Having validated the compatibility of the assay for HTS, we next conducted a pilot screen. As our previous work has verified the ability of acrylamide-containing molecules to inhibit DHHC family proteins, we screened a library of 1687 acrylamide-containing compounds in a 384-well plate format at a fixed concentration of 25 μM, with CMA and 2BP as positive controls (Figure A). With a threshold set for inhibition of 50% or more at 25 μM, we found that none of the molecules in this library exhibited inhibitory activity, even while CMA and 2BP both displayed over 70% inhibition of zDHHC20. These same results were observed when screening a subset of the library using the FP-based acyl-cLIP assay, wherein the library compounds demonstrated ≤20% inhibition, while CMA and 2BP abrogated zDHHC20 activity (see Figure S8 in the Supporting Information). These data—detection of inhibiting and noninhibiting compounds—confirm the suitability of this assay as a high-throughput method to identify DHHC inhibitors.

Figure 3

Screen of an acrylamide library against zDHHC20. A 1687-member acrylamide library was screened against zDHHC20 using PTP-2, with CMA and 2BP included as positive controls. Data are presented as the mean ± standard deviation (n = 2). Hits were defined as inhibiting enzyme activity by at least 50% at 25 μM (dotted line).

The increasing awareness of the importance of DHHC activity in both health and disease underscores the need for chemical inhibitors to probe the biology and therapeutic potential of these targets. However, the development of inhibitors is hindered by the limitations of current biochemical assays for DHHC activity. In this Letter, we introduce a fluorescence-based assay for DHHC activity based on CoA substrate mimetics—a rare small molecule-based assay for a PTM writer protein. Using in silico modeling as a guide, we rationally designed a panel of pro-fluorescent PTPs that capitalize on DHHC recognition of palmitoyl-CoA during the autoacylation step of its catalytic cycle, uncaging the probe and providing a turn-on fluorescent readout of DHHC activity. The flexible and modular synthesis of the PTPs suggests that the PTP library could be easily expanded to other DHHC family members and even adapted to other transferases, such as N-myristoyltransferase family proteins (NMTs). We demonstrate that this assay is amenable to high throughput screening of DHHC inhibitors based on the fluorescence readout, reagent cost and quantity, and excellent Z′-factors for three DHHC protein family members (0.77–0.84). However, although PTP screening demands less-purified DHHC protein than published assays, it is still limited by the fact that only a handful of these transmembrane proteins have been purified.

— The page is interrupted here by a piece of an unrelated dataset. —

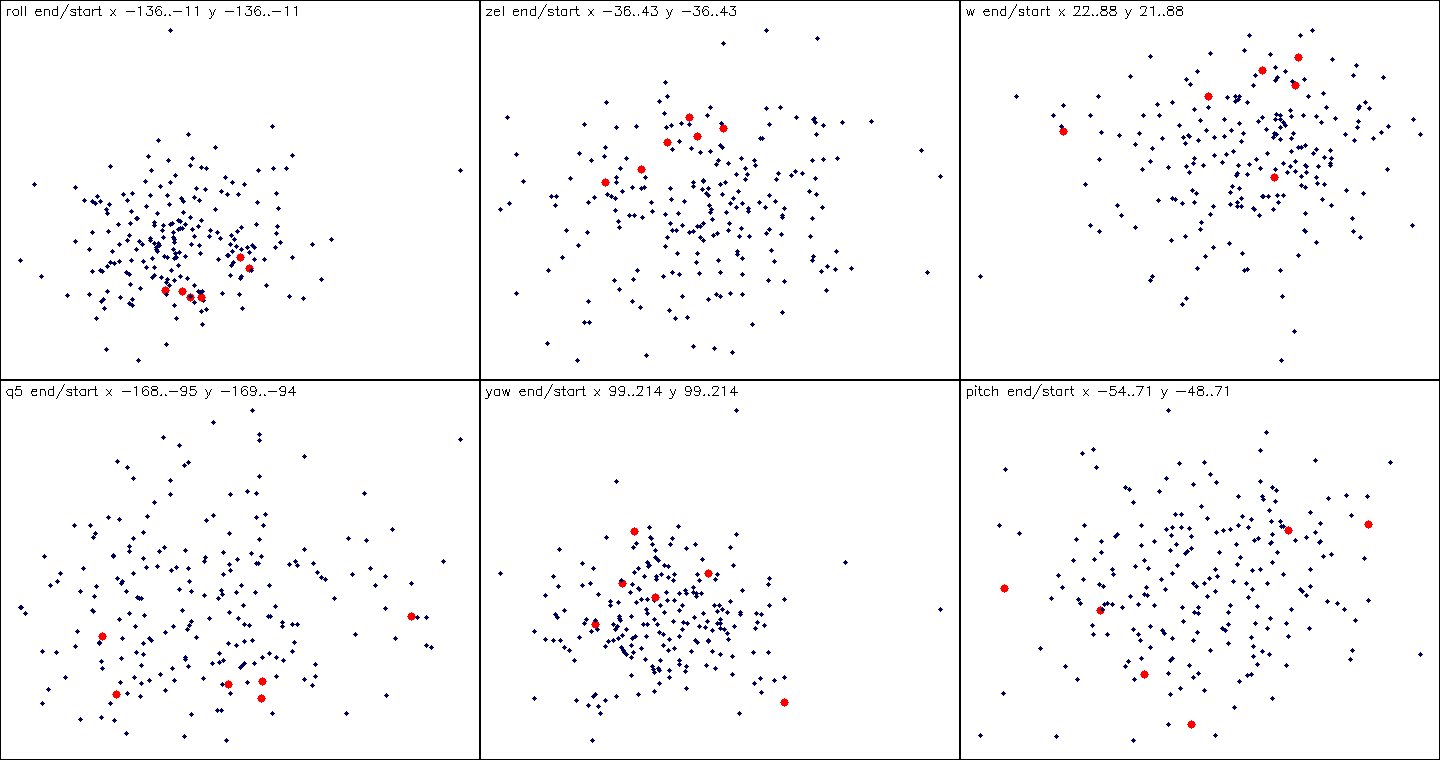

In summary, we have established PTPs as pro-fluorescent substrate mimetics for DHHC family proteins that provide a readout of DHHC activity in vitro. As a proof-of-concept for HTS, we used the PTP-based fluorescence assay to screen 1687 acrylamide-based molecules against zDHHC20 in a 384-well plate format. While no potent, nonlipidic compounds were identified in this pilot screen, we anticipate that a larger HTS has the potential to identify more druglike, and perhaps isoform-selective, DHHC inhibitors.